You know how it feels when someone scrapes their fingernails on a chalk board? Or makes Styrofoam squeak?
Everything is making me feel that way all the time. I keep telling myself I just need to chill out and take a break (hahahahahah...) so I can feel rejuvenated and deal with day to day stuff without wanting to lock myself in a closet and scream scream scream. My children constantly "MAMAAAAA-ing" me, the never ending dishes, messes, laundry, messes, dishes, crying potty accidents, tantrums, allergic reactions, bills, car issues (thank God are fixed), never ending costly mandatory attendance at stupid events at Kevin's work. Nothing new, you see. But I just want to yell at everyone/thing to leave me alone, give me a break, be QUIET. *breathing breathing* Woo.

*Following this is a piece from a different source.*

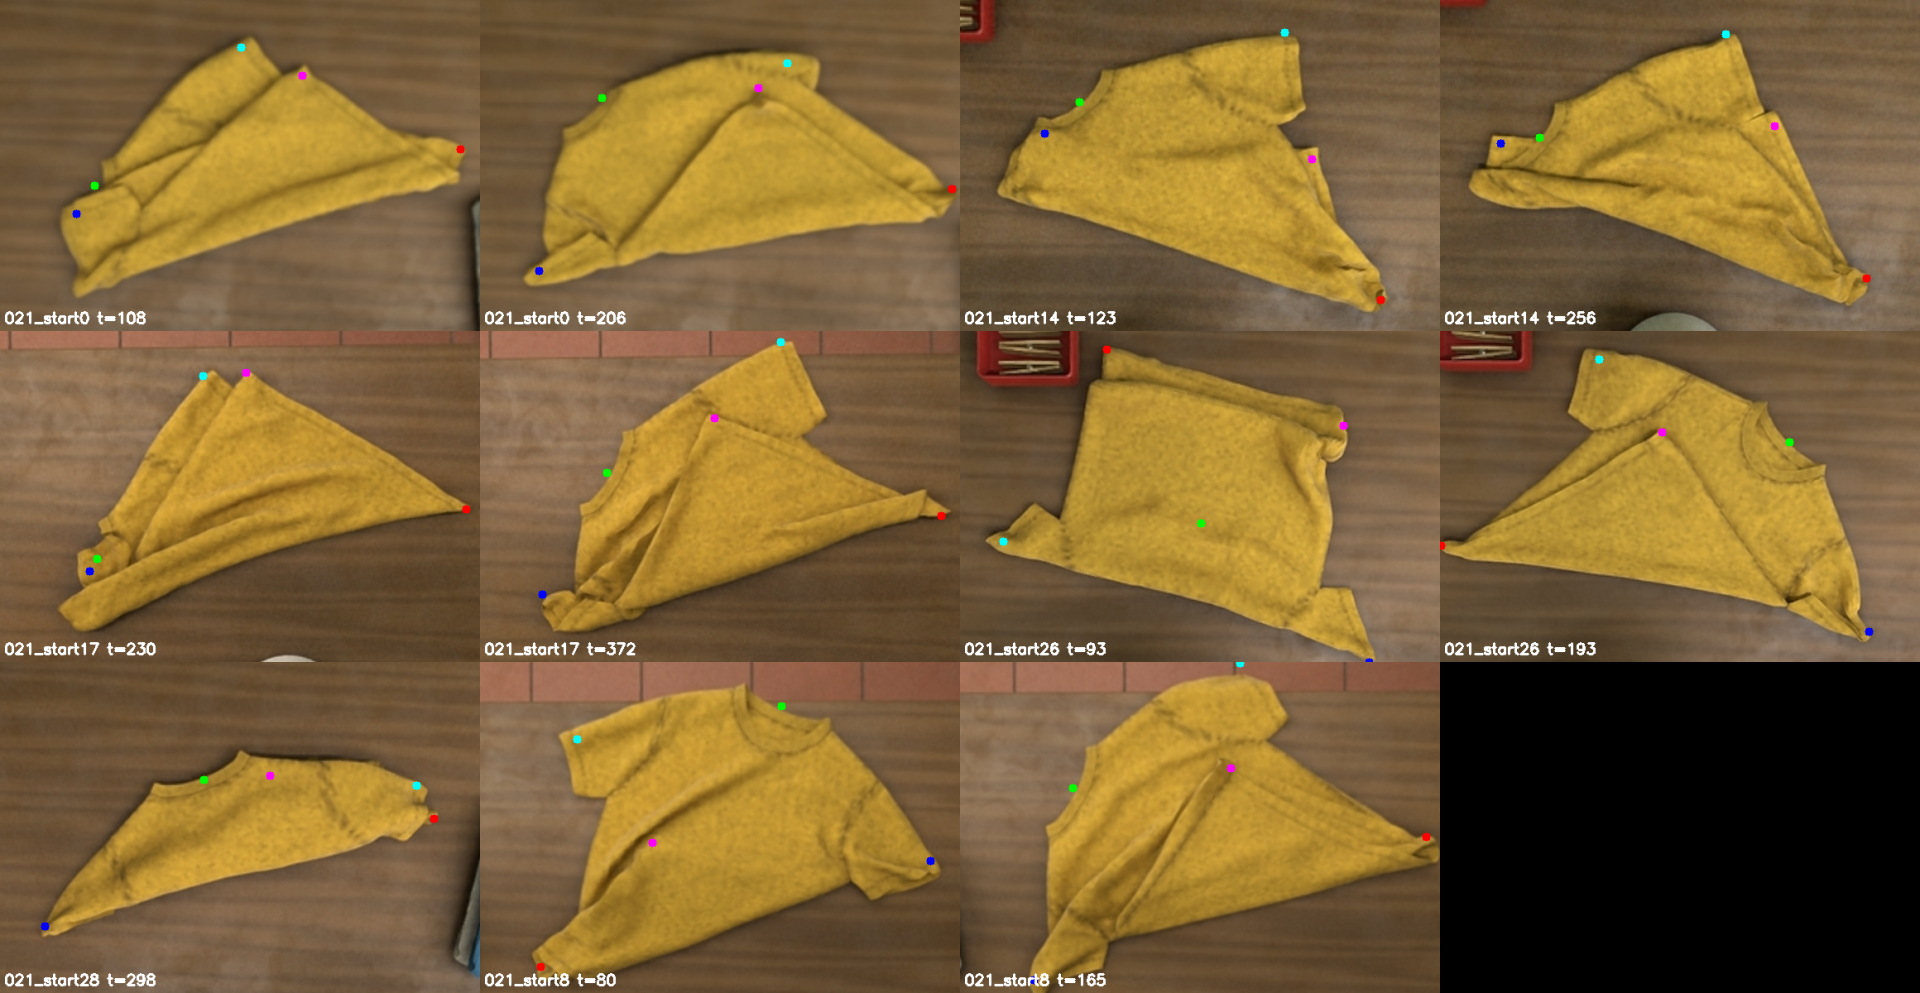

I've come to the conclusion today that I need some sort of help. Not sure what exactly, but I have a Dr's appointment Monday, (that hopefully Kevin can get out of work for to help with the kids), at which I plan on discussing in great detail my urge to run out the door as soon as Kevin arrives home from work everyday and not come back until the children have passed out from tiredness, or crying, or whatever.
Here's some interesting science....did you know that it's 65% more likely for a woman to be depressed during pregnancy than after? Though postpartum depression is more talked about it's less common. However depression during pregnancy is less talked about, and more common, because women feel ashamed that they are depressed when it should be one of the happiest times in their life according to friends, family and the general public.
This is one of those times when I feel like I got an extra dose of the "crazy" genes from the family. I'm hoping to get a refund shortly so I can be my happy spastic self again.